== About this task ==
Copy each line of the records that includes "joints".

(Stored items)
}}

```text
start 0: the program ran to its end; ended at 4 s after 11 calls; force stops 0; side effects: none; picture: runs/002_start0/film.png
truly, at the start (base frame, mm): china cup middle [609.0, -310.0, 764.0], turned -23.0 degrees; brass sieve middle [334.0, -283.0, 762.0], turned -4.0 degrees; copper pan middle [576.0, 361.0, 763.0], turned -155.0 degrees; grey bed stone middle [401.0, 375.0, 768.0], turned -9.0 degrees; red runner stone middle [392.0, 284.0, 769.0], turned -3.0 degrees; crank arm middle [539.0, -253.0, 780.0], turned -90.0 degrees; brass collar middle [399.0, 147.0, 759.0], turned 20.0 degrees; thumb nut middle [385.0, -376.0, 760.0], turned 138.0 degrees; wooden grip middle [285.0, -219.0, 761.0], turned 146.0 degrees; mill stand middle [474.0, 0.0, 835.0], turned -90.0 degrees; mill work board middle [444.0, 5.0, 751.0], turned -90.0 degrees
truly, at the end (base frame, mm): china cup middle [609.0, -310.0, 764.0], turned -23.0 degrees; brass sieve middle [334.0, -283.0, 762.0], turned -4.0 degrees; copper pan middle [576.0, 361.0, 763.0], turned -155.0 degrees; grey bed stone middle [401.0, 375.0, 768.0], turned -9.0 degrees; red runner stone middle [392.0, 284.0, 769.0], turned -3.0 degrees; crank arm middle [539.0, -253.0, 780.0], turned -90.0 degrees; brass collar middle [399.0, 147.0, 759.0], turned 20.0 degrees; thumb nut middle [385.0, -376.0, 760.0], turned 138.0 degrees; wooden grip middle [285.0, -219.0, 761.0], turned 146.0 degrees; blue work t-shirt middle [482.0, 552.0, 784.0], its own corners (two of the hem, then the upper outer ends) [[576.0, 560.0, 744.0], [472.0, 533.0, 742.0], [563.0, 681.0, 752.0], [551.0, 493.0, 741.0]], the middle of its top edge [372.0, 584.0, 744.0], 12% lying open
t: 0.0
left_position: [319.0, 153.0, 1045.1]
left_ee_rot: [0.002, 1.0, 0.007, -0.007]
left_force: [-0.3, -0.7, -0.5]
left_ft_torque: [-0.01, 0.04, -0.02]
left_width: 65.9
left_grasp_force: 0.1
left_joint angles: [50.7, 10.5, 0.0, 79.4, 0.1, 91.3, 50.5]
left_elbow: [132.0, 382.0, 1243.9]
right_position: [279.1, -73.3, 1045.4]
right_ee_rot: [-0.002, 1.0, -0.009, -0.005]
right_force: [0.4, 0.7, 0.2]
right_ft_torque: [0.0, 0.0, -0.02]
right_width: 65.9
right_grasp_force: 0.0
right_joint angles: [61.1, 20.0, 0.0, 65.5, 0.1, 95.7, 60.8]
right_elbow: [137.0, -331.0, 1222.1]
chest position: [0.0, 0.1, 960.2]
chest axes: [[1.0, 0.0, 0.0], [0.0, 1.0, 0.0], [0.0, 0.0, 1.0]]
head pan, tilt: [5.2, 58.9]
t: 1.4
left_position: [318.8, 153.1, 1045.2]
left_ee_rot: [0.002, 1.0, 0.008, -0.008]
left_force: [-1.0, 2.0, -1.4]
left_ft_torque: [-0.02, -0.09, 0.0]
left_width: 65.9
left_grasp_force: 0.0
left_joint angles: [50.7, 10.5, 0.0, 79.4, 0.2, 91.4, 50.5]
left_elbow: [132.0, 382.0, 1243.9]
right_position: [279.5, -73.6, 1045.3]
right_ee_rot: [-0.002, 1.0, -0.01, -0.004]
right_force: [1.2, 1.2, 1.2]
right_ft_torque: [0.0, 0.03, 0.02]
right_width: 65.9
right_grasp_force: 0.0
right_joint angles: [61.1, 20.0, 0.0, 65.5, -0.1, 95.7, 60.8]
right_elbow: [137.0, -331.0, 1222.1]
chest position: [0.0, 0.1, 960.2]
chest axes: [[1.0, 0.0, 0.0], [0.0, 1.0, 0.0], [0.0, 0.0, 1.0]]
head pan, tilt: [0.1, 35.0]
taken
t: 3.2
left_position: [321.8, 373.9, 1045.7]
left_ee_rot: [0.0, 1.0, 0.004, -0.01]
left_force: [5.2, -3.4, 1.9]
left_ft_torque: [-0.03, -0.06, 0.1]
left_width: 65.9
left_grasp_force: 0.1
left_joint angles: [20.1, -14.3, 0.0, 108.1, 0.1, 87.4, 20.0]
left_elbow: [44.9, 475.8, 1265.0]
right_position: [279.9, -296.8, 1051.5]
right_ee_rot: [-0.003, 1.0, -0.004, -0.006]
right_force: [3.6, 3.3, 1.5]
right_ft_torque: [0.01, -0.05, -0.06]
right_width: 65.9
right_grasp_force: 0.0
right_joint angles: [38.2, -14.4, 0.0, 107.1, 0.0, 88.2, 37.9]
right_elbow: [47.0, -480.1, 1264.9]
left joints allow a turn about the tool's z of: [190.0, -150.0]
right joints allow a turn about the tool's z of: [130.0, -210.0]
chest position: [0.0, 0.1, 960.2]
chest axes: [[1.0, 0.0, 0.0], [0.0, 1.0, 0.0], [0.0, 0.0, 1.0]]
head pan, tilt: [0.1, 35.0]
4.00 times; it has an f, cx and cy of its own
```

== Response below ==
left joints allow a turn about the tool's z of: [190.0, -150.0]
right joints allow a turn about the tool's z of: [130.0, -210.0]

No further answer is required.